There were no obvious anomalies in my results but it is likely that not all of the results are entirely accurate because of the fact that the bubbles of oxygen gas produced by the decomposition of hydrogen peroxide travelled into the burette in volumes of up to 4cm3 at a time. This meant that if a gas bubble with a volume of 4cm3 reached the top of the water in the burette at 29 seconds in the first test, but 3 seconds in the second, the results produced would be extremely different as the volumes would be recorded on either side of the 30second mark. This is the reason why, for example, the third test of 20 oC appears to produce oxygen so much slower than the other two tests for that temperature, the bubbles in this experiment were just a bit slower than those in the other two experiments.
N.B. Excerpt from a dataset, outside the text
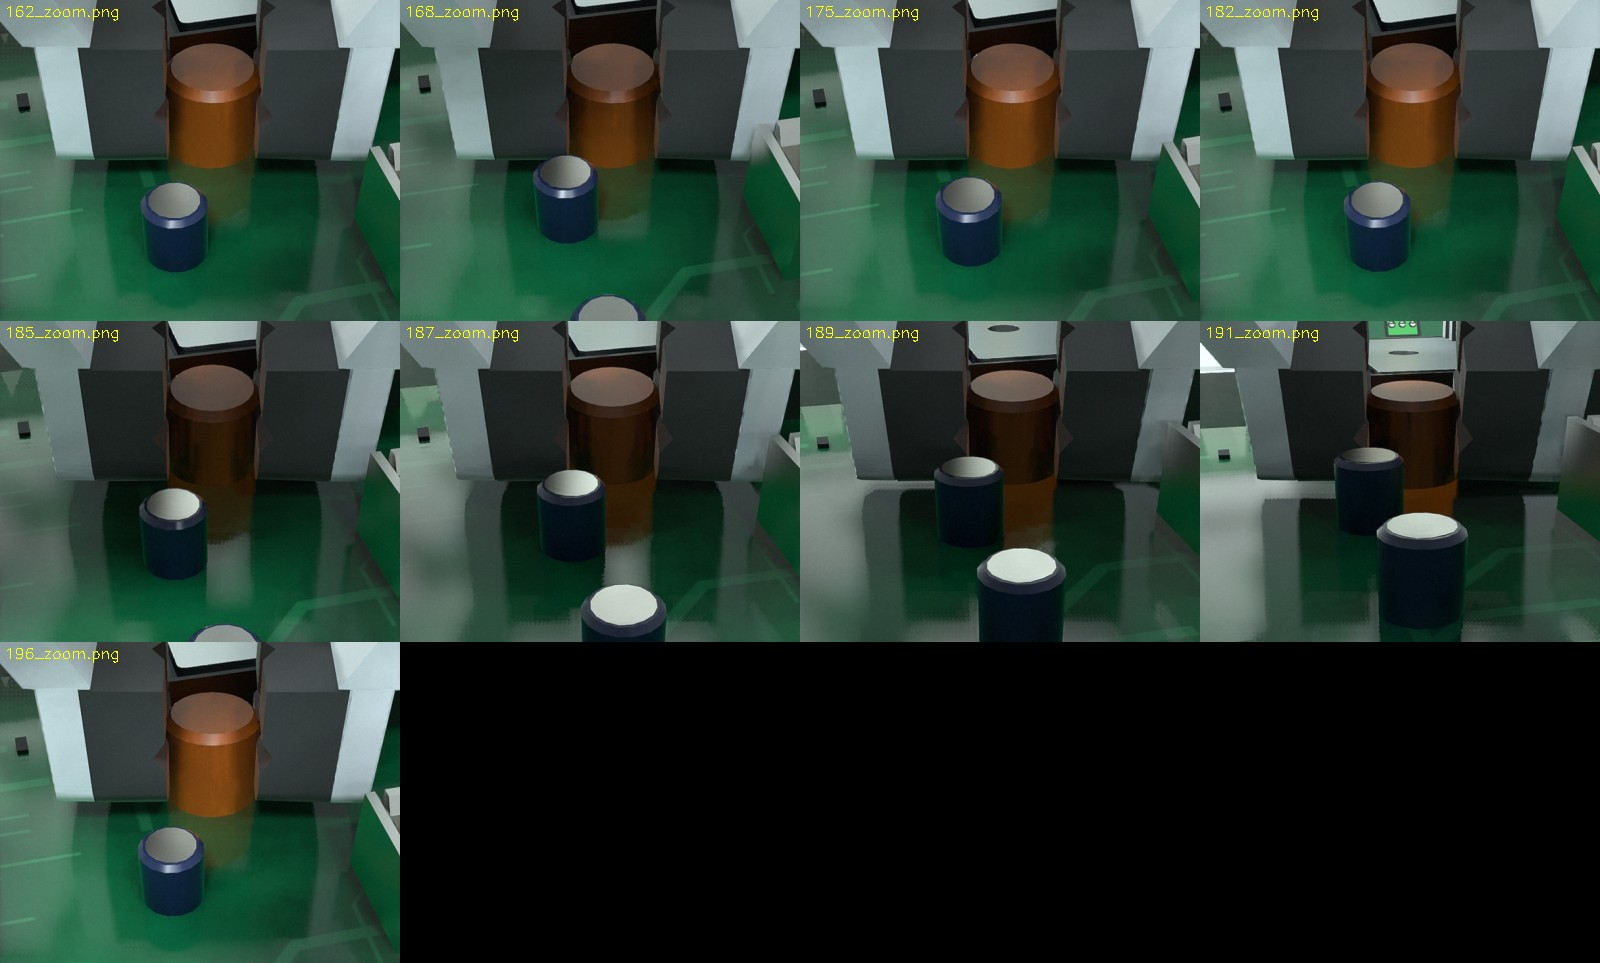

The one significant fault in my experiment was the fact that I did not plan to test the activity of the enzyme catalase in conditions over 50oC. My method did not allow for the fact that however long the potato was left in the water bath, it was not necessarily going to reach the same temperature as the water itself. It is the likely that the catalase enzyme in the 50oC water bath only reached temperatures of around 45oC and so was working at its optimum rate as opposed at a temperature where a large number of the enzymes had denatured. If the actual temperature of the enzymes in the potato had reached 50oC then my predicted decrease in the rate of the decomposition of hydrogen peroxide would have been seen. If I had the chance to carry out my experiment again, I would continue testing the activity of catalase to at least 60oC to ensure that my prediction was in fact correct. I have also learnt since carrying out my experiment, that using a buffer in the mixture of potato and hydrogen peroxide would have helped to keep the pH of the conditions the same in every experiment. The rest of my planned procedure was suitable for the investigation.
If I had time to extend my investigation further, I would like to investigate the optimum working temperatures of other enzymes, not just catalase. I would also be interested to see what affect changing the concentration of the hydrogen peroxide would have on the rate at which it decomposes with an equal mass and surface area of potato (exposed catalase).